Nickels Marc R, Aitken Leanne M, Barnett Adrian G, Walsham James, King Scott, Gale Nicolette E, Bowen Alicia C, Peel Brent M, Donaldson Samuel L, Mealing Stewart T J, McPhail Steven M
Physiotherapy Department, Princess Alexandra Hospital, Metro South Health, Brisbane, Queensland, Australia; Australian Centre for Health Services Innovation for Healthcare Transformation, School of Public Health & Social Work, Queensland University of Technology, Brisbane, Queensland, Australia; Centre for Functioning and Health Research, Metro South Health, Brisbane, Queensland, Australia; Intensive Care Unit, Princess Alexandra Hospital, Metro South Health, Brisbane, Queensland, Australia.

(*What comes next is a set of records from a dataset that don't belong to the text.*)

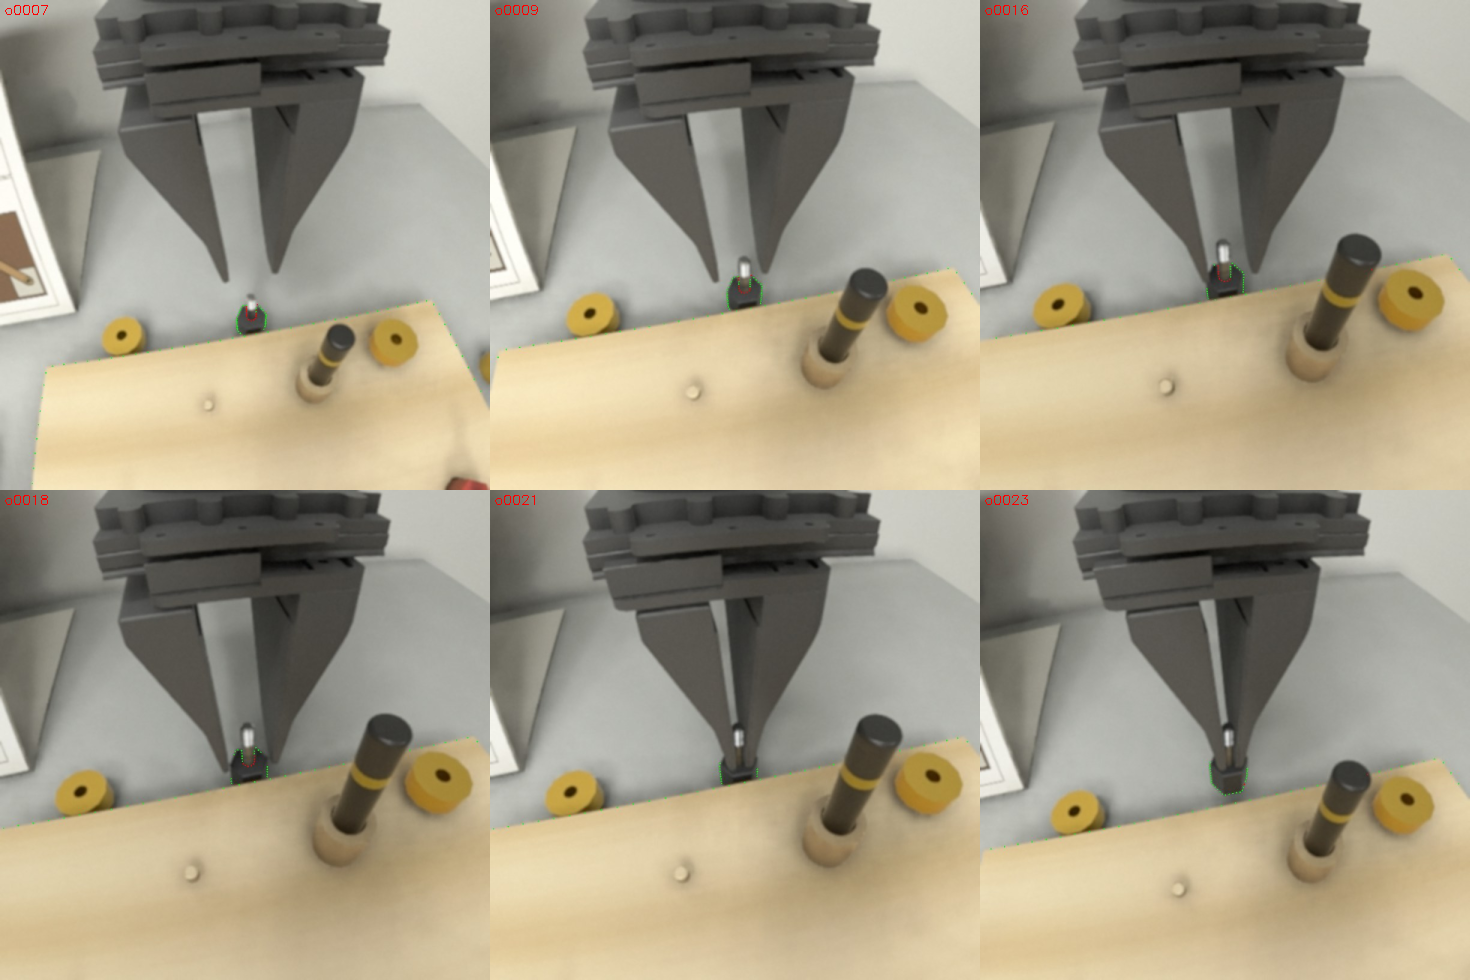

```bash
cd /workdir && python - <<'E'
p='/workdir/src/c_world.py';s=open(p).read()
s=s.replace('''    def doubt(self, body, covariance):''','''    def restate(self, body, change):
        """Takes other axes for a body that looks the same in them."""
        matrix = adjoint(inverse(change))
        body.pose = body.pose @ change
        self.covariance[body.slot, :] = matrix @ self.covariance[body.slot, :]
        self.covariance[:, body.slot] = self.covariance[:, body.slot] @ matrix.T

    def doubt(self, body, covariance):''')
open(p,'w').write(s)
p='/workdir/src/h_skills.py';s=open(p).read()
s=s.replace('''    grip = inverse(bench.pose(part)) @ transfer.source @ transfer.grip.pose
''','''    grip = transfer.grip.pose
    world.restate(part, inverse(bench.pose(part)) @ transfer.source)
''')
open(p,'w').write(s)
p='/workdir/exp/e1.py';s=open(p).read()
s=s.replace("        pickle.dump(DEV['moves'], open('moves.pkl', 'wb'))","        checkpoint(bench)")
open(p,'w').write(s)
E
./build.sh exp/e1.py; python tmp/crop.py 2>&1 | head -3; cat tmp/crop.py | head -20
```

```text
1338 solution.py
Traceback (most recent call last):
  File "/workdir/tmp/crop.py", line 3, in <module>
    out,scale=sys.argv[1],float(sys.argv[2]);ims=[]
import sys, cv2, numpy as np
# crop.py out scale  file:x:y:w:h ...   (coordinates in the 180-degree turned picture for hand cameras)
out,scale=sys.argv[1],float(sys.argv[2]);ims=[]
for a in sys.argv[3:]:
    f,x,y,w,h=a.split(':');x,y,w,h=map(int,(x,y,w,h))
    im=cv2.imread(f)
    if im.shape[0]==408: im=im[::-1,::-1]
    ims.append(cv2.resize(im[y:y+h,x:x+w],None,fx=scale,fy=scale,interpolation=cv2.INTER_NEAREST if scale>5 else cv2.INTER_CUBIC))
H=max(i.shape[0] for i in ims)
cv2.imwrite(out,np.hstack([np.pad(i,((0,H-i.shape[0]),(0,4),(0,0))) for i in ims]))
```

School of Health Sciences, City, University of London, London, United Kingdom; Menzies Health Institute Queensland, Griffith University, Brisbane, Queensland, Australia.
J Crit Care. 2020 Oct;59:86-93. doi: 10.1016/j.jcrc.2020.05.008. Epub 2020 May 30.
To examine whether in-bed cycling assists critically ill adults to reduce acute muscle wasting, improve function and improve quality of life following a period of critical illness.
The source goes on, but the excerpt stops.